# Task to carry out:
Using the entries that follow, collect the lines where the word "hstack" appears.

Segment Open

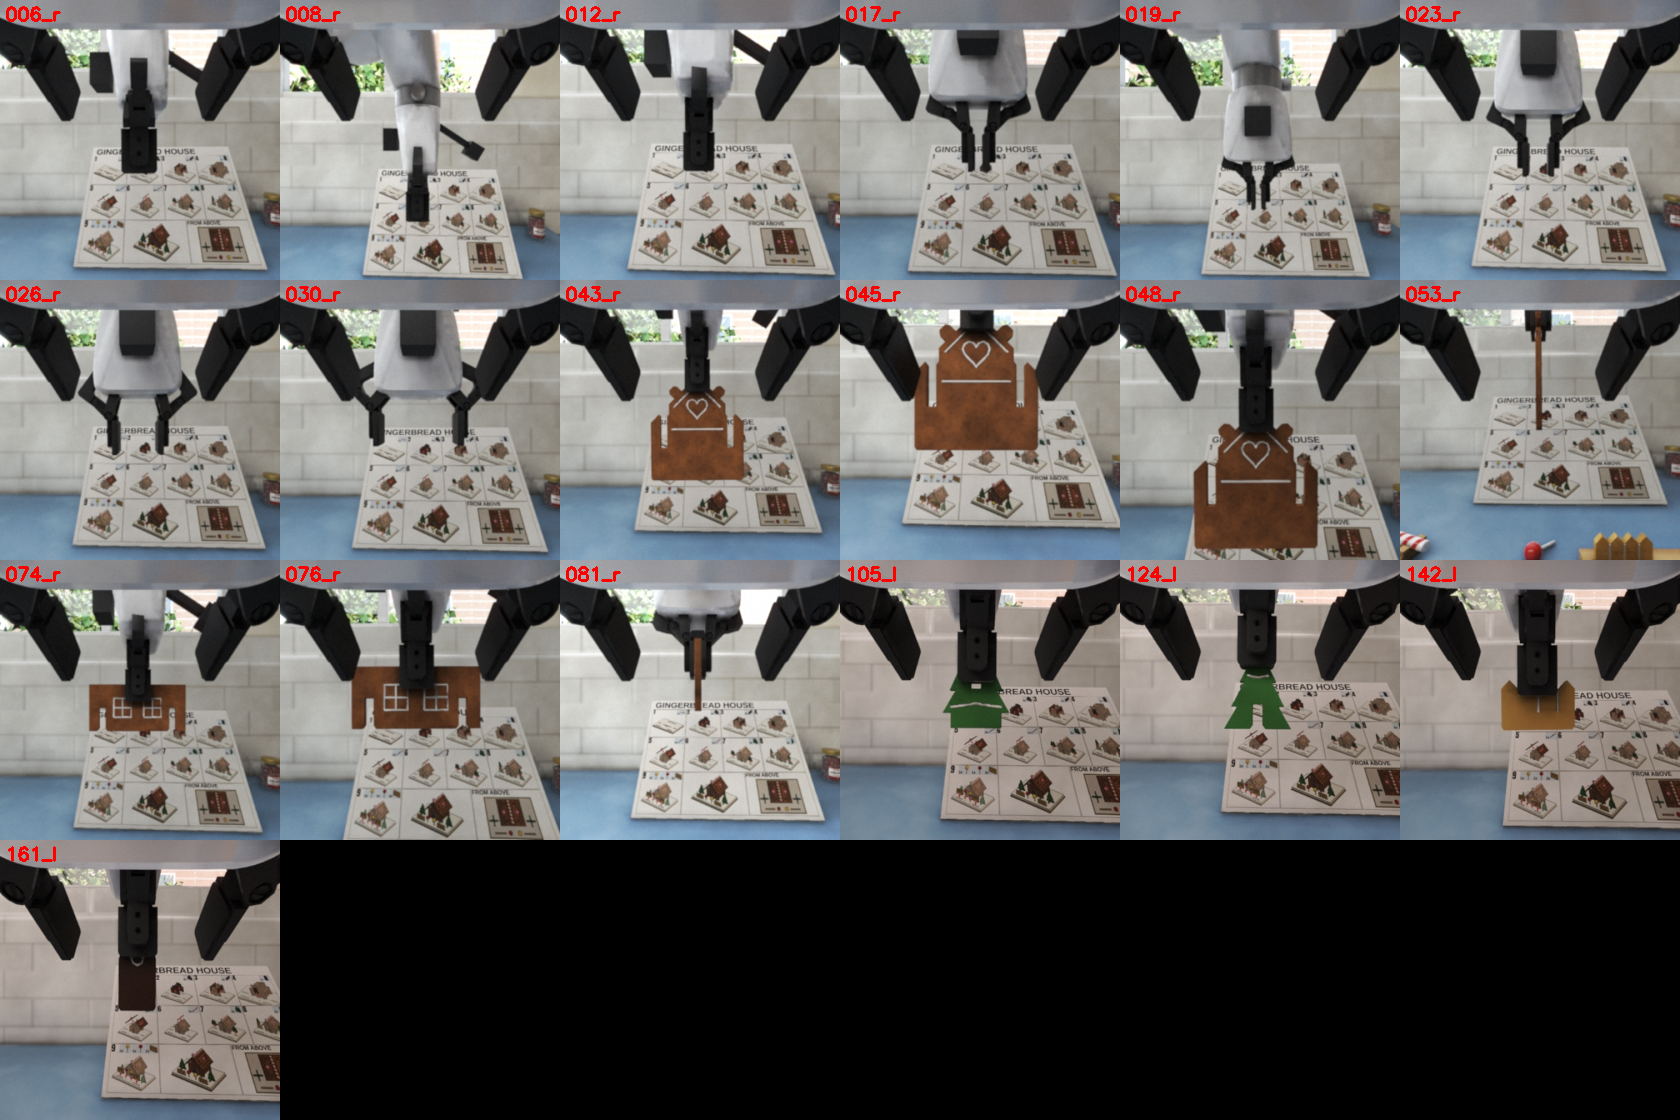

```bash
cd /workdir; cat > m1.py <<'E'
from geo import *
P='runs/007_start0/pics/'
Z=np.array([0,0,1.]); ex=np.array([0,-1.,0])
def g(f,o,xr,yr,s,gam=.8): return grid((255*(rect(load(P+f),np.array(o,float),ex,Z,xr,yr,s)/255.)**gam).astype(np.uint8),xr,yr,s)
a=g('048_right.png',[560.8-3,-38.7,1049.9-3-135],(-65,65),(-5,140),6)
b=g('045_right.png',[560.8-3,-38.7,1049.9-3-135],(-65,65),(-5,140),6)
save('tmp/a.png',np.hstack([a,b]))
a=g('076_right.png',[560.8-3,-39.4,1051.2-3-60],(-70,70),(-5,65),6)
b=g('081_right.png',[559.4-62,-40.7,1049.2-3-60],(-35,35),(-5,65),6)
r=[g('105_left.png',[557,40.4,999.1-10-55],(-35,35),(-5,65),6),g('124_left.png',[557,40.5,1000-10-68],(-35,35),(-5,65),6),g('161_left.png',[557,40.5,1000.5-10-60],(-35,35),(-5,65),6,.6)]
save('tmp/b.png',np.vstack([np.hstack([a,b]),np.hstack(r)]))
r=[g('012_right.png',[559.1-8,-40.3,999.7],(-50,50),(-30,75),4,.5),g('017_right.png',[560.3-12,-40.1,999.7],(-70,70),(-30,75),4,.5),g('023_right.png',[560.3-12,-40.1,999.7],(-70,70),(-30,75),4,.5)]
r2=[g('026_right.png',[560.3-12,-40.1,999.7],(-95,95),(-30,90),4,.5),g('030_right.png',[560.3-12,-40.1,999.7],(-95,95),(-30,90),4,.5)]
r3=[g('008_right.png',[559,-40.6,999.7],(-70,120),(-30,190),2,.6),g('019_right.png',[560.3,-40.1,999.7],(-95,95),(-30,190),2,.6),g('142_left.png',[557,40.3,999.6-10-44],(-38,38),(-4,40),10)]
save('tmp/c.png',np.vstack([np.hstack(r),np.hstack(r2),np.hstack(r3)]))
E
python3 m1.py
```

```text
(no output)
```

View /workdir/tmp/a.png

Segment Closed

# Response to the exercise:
save('tmp/a.png',np.hstack([a,b]))
save('tmp/b.png',np.vstack([np.hstack([a,b]),np.hstack(r)]))
save('tmp/c.png',np.vstack([np.hstack(r),np.hstack(r2),np.hstack(r3)]))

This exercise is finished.